Placée sur une des principales rivières du nord de la Gaule, à une distance à
peu près égale des frontières orientale et occidentale du royaume, elle
offrait des moyens faciles de communiquer avec les diverses provinces dont il
se composait ; et, d'un autre côté, la ville était trop éloignée des états ou
des gouvernements voisins pour qu'une surprise fût possible. Le cours de la
Moselle et de fortes murailles la mettaient, d'ailleurs, à l'abri de tout
malheur de ce genre. On a vu qu'au moment de l'invasion des Huns elle
possédait une enceinte, qui avait arrêté d'abord la fureur de ces barbares,
lesquels n'entrèrent dans la ville qu'après l'éboulement imprévu d'un pan de
mur.

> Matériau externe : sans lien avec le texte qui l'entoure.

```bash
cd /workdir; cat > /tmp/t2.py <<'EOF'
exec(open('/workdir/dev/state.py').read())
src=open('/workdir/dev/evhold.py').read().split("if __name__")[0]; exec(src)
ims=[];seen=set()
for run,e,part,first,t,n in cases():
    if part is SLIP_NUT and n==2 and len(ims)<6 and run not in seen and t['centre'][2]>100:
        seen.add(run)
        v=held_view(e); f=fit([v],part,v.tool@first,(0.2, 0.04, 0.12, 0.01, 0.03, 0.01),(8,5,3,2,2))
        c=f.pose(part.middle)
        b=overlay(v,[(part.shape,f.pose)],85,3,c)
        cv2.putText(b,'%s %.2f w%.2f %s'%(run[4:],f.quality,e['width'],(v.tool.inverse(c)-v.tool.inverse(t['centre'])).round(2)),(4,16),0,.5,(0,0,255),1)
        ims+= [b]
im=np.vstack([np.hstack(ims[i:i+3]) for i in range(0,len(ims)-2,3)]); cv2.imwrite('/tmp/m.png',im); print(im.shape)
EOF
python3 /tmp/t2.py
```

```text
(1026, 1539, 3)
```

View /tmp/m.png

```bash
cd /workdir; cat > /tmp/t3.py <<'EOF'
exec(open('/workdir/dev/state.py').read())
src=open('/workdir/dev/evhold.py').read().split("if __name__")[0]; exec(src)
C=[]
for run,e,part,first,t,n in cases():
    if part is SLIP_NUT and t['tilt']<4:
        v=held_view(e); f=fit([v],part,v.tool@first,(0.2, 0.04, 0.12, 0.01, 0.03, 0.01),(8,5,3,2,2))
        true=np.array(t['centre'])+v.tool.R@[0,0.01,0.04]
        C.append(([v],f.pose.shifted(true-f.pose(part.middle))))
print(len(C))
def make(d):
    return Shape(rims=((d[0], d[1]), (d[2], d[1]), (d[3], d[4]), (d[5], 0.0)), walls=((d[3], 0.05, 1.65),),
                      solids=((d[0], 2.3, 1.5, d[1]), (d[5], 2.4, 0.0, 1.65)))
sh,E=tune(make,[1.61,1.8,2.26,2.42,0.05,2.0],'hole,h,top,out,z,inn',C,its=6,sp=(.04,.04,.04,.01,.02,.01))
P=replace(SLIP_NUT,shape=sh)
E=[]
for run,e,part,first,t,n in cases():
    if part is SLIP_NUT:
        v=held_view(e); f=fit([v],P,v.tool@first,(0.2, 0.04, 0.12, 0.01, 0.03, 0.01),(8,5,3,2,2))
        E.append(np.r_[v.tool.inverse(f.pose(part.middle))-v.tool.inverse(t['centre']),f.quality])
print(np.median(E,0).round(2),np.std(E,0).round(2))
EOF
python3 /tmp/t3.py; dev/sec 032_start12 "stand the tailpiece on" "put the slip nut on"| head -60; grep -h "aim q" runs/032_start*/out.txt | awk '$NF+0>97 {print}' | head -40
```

On doit bien penser que, pressés comme ils l’étaient de pénétrer dans l’intérieur
de la Gaule, ils ne s’amusèrent pas à démolir des murailles, qui pouvaient
même leur offrir un refuge, en cas de défaite. Après la retraite des Huns, l’enceinte
de Metz fut soigneusement réparée, et Venance Fortunat, qui visita cette
ville vers l’année 565, rappelle la force de ses remparts dans les vers
suivants : Urbs
munita nimis, quam cinxit murus et amnis[73]. ..........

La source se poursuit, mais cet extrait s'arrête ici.